ECLI:NL:RBROT:2024:847
Rechtbank Rotterdam
- Eerste aanleg - enkelvoudig
- Rechtspraak.nl
Beoordeling van de rechtmatigheid van de WIA-uitkering in samenloop met de ZW-uitkering
In deze uitspraak van de Rechtbank Rotterdam op 14 februari 2024, wordt het beroep van eiser tegen de wijziging van zijn WIA-uitkering beoordeeld. Eiser ontvangt zowel een WIA-uitkering als een ZW-uitkering, waarbij de ZW-uitkering in mindering wordt gebracht op de WIA-uitkering.

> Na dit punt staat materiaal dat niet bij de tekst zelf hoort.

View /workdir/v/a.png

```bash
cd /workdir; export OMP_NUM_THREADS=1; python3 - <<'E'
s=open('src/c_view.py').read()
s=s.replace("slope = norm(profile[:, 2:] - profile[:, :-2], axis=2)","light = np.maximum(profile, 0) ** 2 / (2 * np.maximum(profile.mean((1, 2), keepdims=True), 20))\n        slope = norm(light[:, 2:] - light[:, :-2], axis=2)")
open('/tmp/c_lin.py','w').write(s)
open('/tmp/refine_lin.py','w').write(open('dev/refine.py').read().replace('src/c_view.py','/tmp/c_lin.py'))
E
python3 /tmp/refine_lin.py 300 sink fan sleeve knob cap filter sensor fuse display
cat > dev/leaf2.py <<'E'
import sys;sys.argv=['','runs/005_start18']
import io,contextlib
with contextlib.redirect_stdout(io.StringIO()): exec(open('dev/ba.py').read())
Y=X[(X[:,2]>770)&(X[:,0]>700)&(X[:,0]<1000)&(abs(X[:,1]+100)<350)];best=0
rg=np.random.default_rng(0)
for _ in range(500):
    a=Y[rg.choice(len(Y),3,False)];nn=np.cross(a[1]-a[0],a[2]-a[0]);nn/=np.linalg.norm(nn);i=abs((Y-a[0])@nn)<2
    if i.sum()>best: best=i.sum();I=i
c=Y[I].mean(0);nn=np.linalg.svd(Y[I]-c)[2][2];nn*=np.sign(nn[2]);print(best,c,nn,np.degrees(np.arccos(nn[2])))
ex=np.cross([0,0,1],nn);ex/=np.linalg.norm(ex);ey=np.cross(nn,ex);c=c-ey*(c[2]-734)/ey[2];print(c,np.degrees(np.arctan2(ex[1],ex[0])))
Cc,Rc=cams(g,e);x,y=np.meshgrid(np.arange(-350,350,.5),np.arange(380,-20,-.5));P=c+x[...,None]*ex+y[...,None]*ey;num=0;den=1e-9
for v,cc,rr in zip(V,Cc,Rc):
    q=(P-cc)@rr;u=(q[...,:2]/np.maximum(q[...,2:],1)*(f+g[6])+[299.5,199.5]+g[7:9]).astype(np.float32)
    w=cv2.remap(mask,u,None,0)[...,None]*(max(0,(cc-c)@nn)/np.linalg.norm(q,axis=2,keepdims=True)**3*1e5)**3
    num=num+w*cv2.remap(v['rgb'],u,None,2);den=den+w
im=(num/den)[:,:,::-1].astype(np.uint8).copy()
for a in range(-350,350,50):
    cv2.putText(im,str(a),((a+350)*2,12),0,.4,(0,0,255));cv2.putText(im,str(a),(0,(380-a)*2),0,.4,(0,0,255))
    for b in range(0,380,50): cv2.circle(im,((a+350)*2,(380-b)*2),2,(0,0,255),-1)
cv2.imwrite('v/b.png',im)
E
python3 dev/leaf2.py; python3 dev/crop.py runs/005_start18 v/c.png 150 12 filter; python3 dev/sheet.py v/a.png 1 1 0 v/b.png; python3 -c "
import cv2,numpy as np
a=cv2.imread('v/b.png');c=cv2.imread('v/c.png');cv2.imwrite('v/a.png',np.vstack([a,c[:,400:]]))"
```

Het UWV heeft de WIA-uitkering vastgesteld op € 1.246,93 bruto per maand, met ingang van 1 juli 2022, na een wijziging van de hoogte van de uitkering. Eiser betwist de hoogte van de uitkeringen en stelt dat de berekening niet inzichtelijk is, wat leidt tot een onevenredige benadeling. De rechtbank oordeelt dat het UWV de WIA-uitkering op juiste wijze heeft berekend en dat de wetgever bewust heeft gekozen voor de regeling waarbij de ZW-uitkering op de WIA-uitkering in mindering wordt gebracht. De rechtbank concludeert dat er geen bijzondere omstandigheden zijn die aanleiding geven om van deze regeling af te wijken. Het beroep van eiser wordt ongegrond verklaard, wat betekent dat de beslissing van het UWV wordt bevestigd. Eiser krijgt geen griffierecht terug en ook geen vergoeding van proceskosten.